Countries can also carefully examine a company's application for patents and reject those that are not genuine inventions, for example if a new patent is applied for a product with just trivial new features, including a different dosage or the use of the same drug for another disease.
The prices of medicines for HIV-AIDS had been at the level of US$15,000 per person per year in the United States. For most AIDS patients in Africa and other developing countries this meant they could just not afford them
In reality, there are many new medicines already in existence or coming on stream that are patented and therefore out of reach of most patients. This tension between monopoly for patent holders (usually the big drug companies) and access to medicines for all has become acute and there are social movements around the world, both in developing and developed countries, that are fighting for patient's rights and against excessive monopolies by companies.
Another interesting recent development is the recognition that too much sugar consumed can lead to and has led to an epidemic of many ailments, such as obesity, heart problems, diabetes. The authorities in more and more countries are taking action to limit the sugar content for example of soft drinks. The WHO has guidelines on sugar consumption and on how to avoid excessive sugar in many foods, especially those taken by children. For world health day, consumers should resolve to cut down on sugar in their drinks and food.
An emerging threat that endangers human life is the resistance of bacteria and other pathogens to antibiotics and other antimicrobials.
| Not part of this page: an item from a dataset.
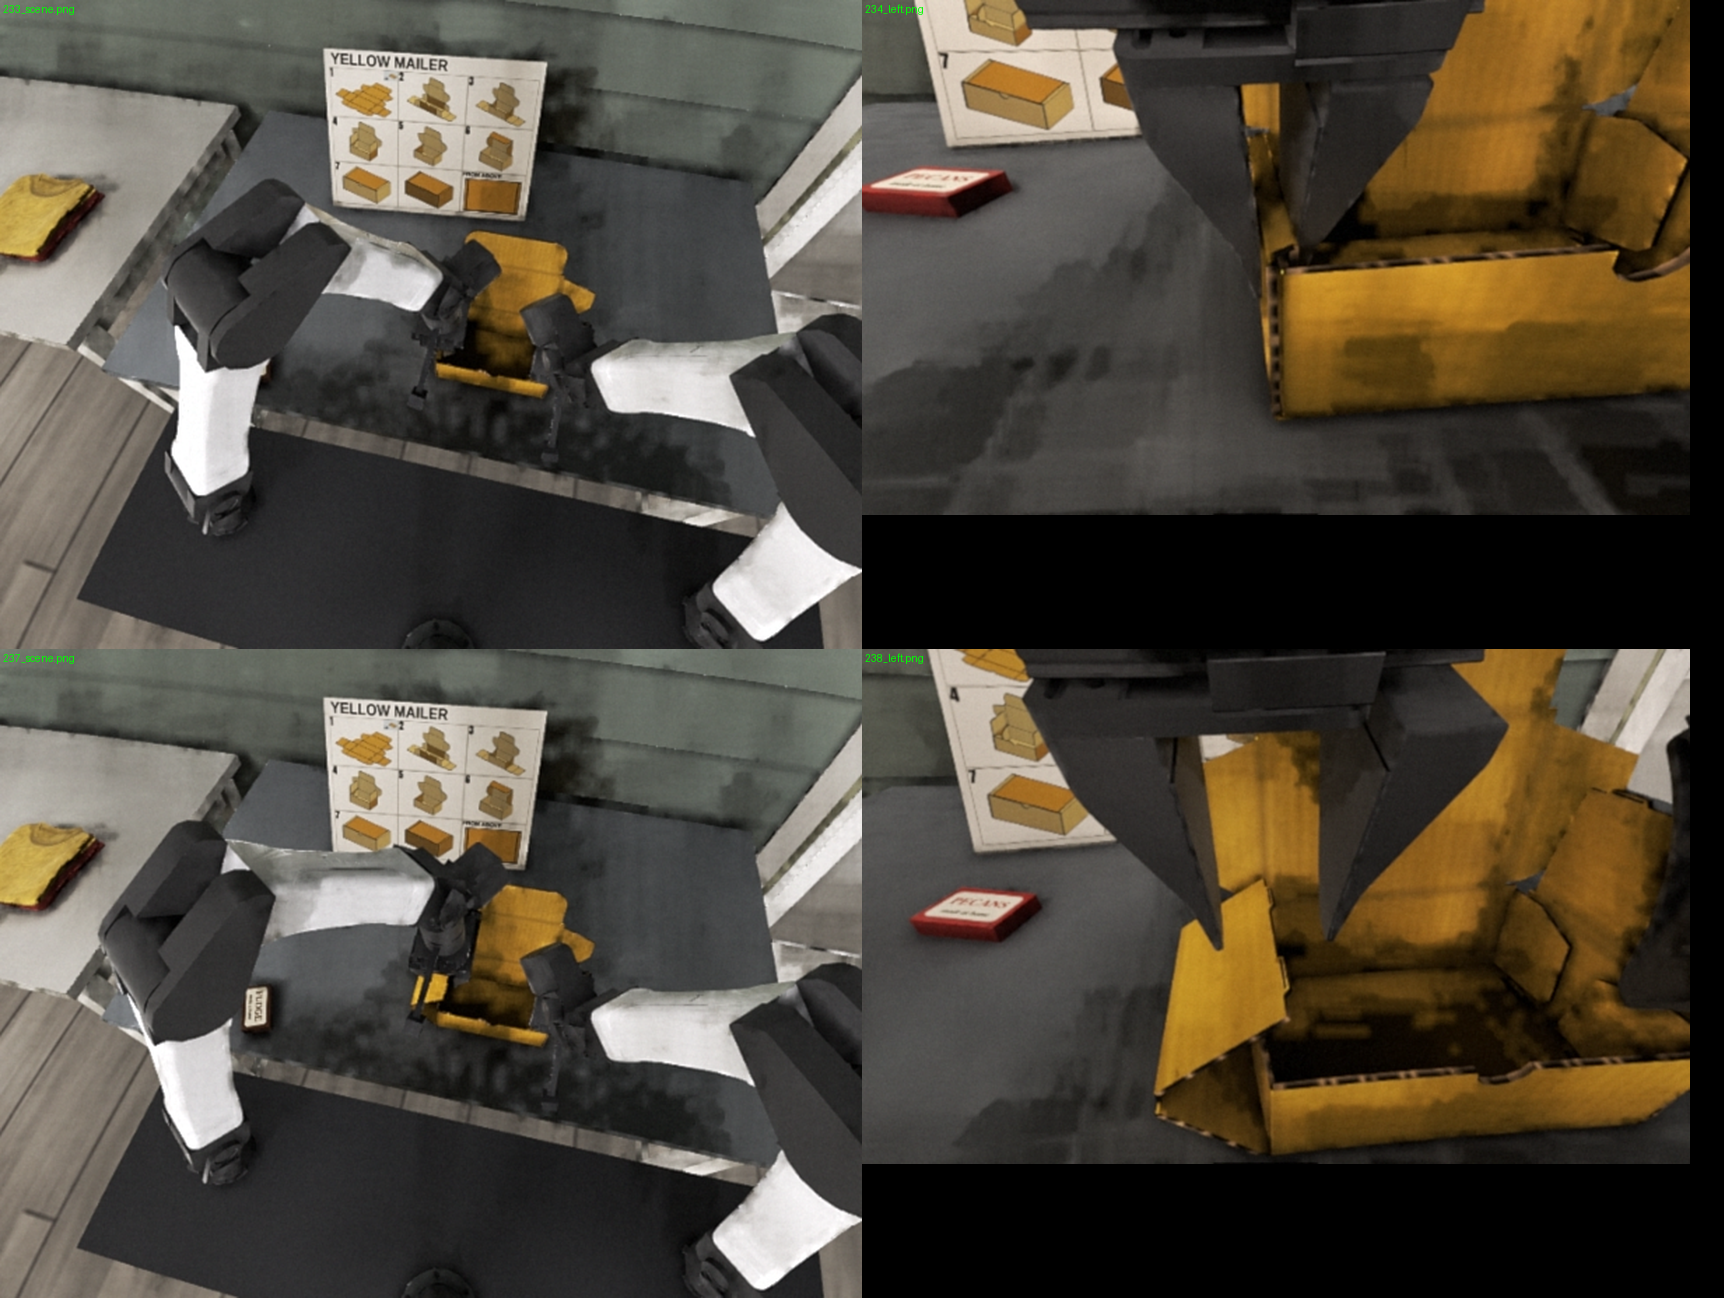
Many antibiotics can no longer work on an increasing number of patients in a wide range of ailments, including TB, malaria, gonorrhoea and stomach ailments. Diseases that were once easily cured are now developing resistance, meaning the drugs don't work anymore. We have stark warnings from top public health offices like the WHO Director General Margaret Chan and the United Kingdom's Chief Medical Office Dame Sally Davies, that we are approaching a post antibiotic era. In the future, even a simple scratch on a child's knee or infection during surgery could lead to death, according to these officials.
Last September, political leaders meeting at the UN General Assembly pledged to take serious action to deal with antibiotic resistance. A coordinating group from UN agencies and selected individuals has been formed to review the situation and to recommend further action.
Finally, the World Health Assembly May this year will be electing a new Director General for the WHO. There are three candidates from Pakistan, Ethiopia and the United Kingdom. May the successful candidate do a superb job in addressing all the ailments, diseases and problems in world health.
(Martin Khor is Executive Director of the South Centre, a think tank for developing countries, based in Geneva).